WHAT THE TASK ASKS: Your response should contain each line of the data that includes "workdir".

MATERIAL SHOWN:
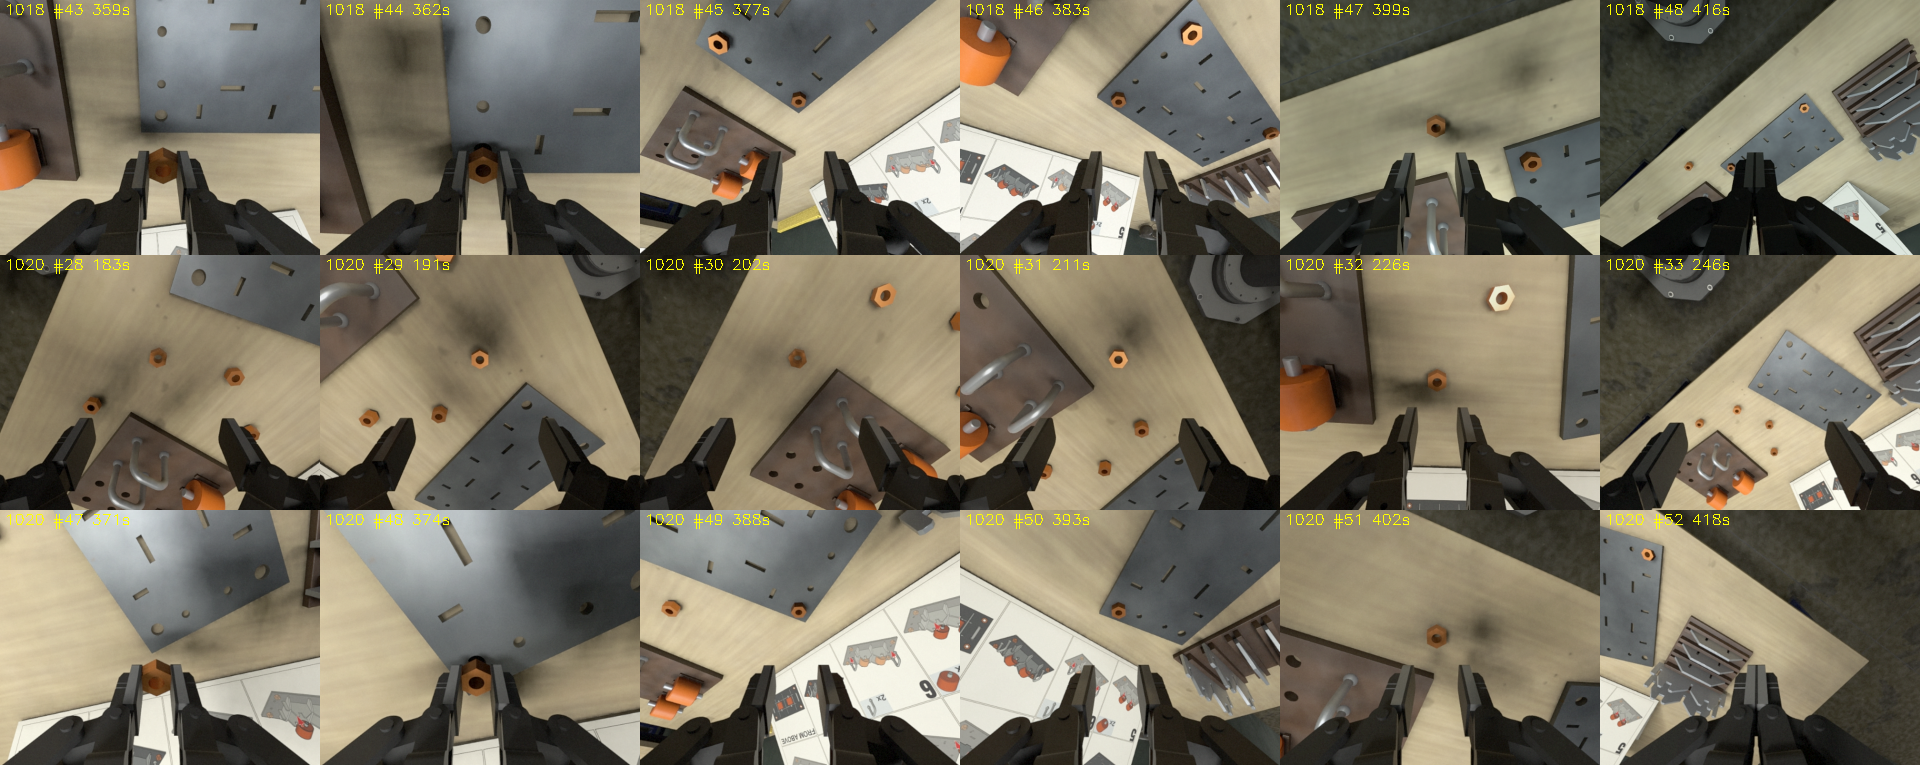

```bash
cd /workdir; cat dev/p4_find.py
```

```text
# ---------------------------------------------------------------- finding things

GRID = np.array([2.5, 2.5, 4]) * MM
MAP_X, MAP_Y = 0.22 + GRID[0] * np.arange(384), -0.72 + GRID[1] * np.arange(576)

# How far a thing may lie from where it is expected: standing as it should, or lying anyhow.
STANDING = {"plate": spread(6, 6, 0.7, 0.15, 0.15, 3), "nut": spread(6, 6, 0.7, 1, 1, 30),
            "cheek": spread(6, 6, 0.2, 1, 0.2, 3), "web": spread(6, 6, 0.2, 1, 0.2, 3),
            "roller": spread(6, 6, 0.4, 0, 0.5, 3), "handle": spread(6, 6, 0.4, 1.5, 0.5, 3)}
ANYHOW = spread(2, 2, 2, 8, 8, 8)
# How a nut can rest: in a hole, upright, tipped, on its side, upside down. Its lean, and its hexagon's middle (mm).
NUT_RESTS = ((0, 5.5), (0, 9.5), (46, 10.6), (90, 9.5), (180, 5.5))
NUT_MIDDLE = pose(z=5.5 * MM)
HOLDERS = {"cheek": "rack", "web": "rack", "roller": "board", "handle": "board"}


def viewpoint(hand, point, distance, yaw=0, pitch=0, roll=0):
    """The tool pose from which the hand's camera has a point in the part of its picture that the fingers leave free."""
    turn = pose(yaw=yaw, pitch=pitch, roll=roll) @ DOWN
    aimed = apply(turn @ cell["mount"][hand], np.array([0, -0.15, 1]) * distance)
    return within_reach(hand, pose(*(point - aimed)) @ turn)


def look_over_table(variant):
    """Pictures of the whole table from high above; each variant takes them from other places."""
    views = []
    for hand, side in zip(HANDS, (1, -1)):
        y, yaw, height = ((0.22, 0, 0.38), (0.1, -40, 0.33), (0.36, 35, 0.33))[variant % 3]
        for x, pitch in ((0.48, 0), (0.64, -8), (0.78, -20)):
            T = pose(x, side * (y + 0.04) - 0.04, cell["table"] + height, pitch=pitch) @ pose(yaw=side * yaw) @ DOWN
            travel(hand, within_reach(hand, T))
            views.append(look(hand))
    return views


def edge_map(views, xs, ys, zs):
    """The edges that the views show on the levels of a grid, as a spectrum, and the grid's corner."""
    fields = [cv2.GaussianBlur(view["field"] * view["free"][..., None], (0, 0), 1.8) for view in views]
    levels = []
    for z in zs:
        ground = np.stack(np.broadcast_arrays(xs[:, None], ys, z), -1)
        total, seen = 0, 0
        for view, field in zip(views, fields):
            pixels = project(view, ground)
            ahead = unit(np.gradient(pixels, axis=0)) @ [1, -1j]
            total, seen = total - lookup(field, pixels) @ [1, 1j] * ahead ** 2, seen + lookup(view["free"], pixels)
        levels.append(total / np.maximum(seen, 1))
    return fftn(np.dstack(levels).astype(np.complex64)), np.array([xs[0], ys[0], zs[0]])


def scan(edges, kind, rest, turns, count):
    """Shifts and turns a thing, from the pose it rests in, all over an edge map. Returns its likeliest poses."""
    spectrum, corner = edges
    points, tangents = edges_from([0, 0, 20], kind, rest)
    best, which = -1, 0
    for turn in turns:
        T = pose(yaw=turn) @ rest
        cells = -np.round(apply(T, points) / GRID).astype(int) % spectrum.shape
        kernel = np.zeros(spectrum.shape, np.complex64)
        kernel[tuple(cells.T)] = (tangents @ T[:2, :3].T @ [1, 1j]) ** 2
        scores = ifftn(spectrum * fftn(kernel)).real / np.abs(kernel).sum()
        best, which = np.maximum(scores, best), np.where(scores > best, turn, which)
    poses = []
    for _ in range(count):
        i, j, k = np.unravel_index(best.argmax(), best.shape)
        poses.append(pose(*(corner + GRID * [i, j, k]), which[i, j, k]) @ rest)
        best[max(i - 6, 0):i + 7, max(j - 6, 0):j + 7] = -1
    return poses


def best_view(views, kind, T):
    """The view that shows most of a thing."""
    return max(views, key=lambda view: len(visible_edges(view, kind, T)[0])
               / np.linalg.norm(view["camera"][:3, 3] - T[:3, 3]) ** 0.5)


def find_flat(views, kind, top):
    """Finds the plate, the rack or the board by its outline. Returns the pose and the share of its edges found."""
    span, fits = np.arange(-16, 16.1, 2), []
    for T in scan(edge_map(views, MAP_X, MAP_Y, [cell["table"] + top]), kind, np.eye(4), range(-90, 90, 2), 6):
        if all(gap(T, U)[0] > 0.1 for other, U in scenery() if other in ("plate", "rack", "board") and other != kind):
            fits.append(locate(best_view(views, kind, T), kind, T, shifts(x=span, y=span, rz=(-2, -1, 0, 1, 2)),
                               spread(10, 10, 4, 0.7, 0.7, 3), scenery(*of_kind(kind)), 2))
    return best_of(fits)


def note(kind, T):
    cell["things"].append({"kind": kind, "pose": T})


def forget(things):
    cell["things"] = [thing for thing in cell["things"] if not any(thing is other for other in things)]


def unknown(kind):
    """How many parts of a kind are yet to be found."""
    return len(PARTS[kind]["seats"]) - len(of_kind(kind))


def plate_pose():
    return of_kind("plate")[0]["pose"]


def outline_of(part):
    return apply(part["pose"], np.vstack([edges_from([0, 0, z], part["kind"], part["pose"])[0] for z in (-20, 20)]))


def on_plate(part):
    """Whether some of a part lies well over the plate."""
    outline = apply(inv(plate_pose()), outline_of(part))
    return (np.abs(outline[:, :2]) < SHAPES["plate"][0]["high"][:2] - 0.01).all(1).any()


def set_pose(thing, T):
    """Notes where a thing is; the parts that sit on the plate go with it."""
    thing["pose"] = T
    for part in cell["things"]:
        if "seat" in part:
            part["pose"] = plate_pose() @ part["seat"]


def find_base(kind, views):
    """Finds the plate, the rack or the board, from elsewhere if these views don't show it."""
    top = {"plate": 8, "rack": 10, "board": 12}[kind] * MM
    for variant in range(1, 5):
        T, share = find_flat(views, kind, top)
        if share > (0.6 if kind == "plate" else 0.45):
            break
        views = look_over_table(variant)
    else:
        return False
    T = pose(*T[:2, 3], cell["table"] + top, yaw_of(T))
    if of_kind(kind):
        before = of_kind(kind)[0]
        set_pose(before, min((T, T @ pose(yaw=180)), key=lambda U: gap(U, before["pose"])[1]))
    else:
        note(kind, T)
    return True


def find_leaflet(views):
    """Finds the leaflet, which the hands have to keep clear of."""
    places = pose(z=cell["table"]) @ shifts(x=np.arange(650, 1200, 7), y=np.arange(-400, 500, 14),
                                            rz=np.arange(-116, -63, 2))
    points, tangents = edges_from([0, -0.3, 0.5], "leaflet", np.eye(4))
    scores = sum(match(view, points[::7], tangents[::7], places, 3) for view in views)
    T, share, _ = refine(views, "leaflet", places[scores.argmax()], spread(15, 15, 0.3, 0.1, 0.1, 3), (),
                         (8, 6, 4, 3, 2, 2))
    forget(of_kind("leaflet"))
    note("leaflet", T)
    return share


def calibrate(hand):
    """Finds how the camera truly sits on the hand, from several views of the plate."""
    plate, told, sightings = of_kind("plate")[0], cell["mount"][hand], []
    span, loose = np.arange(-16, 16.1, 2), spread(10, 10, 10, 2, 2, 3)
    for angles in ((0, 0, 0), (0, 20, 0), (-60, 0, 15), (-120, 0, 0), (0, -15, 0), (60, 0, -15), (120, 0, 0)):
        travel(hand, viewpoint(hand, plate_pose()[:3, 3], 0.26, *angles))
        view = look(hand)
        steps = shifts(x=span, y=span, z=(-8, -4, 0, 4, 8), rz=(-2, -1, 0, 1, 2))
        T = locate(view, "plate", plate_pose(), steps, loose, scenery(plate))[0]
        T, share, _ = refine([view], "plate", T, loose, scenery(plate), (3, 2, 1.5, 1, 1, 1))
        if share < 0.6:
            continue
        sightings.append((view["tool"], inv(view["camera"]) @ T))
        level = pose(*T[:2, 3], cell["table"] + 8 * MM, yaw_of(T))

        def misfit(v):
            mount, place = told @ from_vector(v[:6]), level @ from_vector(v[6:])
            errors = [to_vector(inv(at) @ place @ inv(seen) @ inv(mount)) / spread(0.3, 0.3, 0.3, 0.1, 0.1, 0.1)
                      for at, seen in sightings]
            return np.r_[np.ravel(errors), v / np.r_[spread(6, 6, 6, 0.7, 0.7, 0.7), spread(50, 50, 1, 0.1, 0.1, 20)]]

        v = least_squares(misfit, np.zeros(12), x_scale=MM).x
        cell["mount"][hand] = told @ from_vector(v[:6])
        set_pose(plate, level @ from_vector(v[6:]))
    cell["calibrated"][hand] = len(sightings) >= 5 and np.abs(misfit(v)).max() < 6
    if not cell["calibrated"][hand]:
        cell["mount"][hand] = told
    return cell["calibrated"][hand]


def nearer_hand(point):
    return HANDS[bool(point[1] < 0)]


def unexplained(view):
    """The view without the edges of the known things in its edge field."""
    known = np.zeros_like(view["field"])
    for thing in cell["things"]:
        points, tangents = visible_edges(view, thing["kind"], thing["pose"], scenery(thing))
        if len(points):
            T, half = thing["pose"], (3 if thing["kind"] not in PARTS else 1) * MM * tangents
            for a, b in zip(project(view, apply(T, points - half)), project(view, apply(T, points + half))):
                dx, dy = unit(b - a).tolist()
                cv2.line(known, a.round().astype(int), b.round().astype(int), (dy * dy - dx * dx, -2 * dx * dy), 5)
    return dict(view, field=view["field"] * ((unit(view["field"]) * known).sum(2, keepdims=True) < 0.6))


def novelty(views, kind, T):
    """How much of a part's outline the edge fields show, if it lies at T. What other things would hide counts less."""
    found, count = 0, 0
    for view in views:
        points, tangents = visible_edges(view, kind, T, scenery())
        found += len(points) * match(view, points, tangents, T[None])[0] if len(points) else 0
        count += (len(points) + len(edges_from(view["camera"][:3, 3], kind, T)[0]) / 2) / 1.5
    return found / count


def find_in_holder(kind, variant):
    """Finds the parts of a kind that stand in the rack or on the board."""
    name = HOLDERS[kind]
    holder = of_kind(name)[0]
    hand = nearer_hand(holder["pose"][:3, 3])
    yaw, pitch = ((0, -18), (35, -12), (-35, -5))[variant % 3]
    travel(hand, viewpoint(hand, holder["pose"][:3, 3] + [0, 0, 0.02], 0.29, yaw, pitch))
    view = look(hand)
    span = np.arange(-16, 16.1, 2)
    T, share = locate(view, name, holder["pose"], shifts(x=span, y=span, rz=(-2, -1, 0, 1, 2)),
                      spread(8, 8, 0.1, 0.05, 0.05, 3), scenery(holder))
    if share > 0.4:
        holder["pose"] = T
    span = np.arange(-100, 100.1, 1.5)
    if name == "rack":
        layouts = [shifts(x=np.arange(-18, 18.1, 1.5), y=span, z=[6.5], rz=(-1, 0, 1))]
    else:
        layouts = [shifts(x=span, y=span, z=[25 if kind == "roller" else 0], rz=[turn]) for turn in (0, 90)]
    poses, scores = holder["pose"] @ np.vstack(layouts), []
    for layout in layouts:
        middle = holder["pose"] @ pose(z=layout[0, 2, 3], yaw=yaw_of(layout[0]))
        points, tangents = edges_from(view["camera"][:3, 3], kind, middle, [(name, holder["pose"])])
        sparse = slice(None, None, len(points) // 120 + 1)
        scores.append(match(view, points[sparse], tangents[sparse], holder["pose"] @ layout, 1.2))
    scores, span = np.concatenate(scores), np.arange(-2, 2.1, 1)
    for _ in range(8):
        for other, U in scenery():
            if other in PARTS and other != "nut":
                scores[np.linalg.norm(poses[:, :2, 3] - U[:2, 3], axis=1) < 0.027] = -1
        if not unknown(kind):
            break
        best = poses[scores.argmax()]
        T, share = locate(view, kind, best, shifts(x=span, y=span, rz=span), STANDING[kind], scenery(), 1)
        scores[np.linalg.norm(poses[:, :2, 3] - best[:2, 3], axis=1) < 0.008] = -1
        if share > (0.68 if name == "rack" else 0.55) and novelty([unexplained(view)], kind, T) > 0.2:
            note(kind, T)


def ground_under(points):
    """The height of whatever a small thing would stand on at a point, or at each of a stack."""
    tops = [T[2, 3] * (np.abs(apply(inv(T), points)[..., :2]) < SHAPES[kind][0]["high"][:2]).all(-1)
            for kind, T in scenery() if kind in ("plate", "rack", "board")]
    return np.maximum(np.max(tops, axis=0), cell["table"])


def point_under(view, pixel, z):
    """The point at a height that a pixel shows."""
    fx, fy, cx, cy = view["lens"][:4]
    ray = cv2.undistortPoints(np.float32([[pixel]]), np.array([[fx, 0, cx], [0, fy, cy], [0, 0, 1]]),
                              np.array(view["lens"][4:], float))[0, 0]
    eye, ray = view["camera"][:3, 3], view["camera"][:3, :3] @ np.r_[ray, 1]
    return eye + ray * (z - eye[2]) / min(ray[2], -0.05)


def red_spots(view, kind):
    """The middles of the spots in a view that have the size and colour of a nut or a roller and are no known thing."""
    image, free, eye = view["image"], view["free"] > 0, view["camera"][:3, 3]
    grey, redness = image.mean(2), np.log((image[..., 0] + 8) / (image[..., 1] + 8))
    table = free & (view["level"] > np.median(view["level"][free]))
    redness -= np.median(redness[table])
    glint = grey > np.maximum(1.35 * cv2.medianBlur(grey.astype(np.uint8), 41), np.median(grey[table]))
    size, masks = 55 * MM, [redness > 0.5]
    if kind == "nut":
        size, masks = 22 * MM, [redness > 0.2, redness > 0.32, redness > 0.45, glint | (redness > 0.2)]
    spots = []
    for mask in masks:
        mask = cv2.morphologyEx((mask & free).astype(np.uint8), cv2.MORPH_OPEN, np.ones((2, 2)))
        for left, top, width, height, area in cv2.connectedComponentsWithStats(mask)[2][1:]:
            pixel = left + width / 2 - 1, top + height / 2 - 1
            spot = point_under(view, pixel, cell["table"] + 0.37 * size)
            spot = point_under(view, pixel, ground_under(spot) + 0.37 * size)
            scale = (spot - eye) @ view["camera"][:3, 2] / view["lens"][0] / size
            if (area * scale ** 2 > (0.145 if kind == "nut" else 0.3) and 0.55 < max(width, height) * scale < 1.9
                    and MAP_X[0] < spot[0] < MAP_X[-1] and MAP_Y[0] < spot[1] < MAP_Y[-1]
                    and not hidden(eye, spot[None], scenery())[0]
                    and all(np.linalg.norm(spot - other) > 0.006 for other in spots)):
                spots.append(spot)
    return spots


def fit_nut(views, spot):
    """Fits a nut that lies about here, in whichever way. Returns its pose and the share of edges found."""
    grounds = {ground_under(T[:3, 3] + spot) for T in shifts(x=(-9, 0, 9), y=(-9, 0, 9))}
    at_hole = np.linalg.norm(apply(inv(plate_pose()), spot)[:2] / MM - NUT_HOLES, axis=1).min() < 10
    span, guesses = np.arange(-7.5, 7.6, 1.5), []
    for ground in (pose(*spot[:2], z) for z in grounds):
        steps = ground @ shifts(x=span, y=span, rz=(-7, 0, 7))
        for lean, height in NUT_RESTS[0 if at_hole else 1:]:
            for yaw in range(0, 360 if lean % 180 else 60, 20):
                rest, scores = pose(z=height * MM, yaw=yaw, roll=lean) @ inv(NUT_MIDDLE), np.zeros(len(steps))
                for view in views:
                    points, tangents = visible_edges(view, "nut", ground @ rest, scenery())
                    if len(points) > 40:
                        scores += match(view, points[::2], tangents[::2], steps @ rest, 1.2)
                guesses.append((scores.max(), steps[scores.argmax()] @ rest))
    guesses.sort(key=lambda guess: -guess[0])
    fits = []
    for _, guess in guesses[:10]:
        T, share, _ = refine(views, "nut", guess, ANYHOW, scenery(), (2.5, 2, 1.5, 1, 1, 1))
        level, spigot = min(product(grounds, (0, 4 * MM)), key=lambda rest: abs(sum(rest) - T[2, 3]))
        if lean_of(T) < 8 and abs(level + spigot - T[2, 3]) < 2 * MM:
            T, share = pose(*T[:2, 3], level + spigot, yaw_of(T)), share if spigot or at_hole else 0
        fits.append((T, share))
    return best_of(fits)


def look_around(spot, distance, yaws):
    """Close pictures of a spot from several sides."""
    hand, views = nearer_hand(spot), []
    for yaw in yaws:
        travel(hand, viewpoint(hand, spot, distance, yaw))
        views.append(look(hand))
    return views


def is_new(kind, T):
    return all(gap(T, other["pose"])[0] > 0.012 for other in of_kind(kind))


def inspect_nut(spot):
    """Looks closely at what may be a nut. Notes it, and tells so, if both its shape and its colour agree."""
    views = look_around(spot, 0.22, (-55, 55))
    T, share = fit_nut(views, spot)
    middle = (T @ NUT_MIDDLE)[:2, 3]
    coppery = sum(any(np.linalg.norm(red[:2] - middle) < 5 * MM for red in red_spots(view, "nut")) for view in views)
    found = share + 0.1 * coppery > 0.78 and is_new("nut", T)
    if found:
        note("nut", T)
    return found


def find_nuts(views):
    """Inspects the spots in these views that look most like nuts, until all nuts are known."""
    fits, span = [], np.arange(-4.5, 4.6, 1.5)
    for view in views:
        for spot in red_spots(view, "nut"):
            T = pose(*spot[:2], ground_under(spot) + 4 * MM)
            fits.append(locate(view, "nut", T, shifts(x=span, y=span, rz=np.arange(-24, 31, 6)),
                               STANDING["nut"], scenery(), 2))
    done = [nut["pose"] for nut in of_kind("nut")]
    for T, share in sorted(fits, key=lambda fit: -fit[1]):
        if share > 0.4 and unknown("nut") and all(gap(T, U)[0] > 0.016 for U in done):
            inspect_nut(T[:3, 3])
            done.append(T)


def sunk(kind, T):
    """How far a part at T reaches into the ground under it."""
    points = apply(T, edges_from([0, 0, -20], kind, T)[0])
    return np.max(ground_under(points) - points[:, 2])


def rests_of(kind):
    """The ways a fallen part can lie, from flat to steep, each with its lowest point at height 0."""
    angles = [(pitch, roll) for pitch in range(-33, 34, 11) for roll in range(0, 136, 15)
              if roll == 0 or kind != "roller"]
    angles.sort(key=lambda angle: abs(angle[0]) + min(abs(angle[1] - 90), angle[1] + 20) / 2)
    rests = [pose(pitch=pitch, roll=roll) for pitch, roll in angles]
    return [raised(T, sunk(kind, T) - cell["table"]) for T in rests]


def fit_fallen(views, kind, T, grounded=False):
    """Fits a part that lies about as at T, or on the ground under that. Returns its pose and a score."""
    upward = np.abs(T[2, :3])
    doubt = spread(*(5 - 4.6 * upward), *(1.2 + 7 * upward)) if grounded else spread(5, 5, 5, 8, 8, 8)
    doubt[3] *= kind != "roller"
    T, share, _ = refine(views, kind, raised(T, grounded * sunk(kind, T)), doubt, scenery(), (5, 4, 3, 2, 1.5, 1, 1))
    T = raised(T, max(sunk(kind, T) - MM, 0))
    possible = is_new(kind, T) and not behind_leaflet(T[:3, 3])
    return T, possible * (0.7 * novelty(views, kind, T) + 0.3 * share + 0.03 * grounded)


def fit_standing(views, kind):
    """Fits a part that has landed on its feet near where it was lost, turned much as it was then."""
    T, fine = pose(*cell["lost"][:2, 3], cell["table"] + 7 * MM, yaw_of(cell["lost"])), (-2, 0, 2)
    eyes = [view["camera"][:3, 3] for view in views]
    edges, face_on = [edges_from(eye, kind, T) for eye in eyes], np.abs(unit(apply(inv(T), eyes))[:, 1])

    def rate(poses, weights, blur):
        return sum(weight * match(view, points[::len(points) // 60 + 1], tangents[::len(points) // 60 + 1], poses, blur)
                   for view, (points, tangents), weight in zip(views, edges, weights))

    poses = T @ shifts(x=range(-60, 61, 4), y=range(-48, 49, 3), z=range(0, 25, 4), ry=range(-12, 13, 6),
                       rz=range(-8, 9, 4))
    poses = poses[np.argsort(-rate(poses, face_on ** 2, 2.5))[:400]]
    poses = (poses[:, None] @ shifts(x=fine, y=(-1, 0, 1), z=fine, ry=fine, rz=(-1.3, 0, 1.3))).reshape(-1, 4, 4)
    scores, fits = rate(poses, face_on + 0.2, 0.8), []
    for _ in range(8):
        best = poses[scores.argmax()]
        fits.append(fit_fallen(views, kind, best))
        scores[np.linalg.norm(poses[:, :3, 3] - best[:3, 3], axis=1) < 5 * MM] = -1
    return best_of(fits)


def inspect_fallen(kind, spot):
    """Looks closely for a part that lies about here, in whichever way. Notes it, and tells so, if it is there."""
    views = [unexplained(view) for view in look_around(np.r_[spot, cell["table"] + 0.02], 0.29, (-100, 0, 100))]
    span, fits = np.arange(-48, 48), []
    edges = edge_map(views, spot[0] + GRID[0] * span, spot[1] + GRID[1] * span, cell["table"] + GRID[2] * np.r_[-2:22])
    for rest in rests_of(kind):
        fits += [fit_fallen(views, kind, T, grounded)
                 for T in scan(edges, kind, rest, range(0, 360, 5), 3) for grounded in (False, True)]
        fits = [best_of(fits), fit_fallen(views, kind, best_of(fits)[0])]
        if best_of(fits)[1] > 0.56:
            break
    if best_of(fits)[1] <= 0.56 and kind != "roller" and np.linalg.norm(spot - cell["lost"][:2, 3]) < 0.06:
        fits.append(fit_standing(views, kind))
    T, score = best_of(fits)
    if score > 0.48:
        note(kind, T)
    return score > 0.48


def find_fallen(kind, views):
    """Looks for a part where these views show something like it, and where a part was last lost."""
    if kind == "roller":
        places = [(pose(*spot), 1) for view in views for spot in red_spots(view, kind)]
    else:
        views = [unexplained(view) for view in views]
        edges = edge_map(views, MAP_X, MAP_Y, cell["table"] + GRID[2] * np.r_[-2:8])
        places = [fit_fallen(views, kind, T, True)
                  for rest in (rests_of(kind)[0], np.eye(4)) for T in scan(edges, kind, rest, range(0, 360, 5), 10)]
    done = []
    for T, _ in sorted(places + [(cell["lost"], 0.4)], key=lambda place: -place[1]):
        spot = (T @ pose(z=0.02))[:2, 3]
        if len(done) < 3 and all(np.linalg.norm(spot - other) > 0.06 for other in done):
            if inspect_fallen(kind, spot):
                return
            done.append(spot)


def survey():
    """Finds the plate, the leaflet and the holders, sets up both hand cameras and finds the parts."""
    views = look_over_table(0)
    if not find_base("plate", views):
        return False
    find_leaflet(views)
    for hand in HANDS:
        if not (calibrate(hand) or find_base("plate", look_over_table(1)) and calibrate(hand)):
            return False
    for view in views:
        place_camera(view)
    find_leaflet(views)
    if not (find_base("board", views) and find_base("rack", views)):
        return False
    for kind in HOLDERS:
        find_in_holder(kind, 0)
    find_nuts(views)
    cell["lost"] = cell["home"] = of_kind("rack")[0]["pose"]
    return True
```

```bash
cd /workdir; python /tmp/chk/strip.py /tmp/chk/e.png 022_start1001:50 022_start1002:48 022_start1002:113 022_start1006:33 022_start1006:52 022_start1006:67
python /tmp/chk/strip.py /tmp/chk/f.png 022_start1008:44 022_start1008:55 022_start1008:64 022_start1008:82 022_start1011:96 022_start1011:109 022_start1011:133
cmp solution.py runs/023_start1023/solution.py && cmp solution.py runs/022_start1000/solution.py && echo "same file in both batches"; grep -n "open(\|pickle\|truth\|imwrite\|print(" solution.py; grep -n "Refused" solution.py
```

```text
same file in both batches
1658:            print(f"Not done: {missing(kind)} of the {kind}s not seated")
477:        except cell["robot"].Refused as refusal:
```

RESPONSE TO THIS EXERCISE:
cd /workdir; cat dev/p4_find.py
cd /workdir; python /tmp/chk/strip.py /tmp/chk/e.png 022_start1001:50 022_start1002:48 022_start1002:113 022_start1006:33 022_start1006:52 022_start1006:67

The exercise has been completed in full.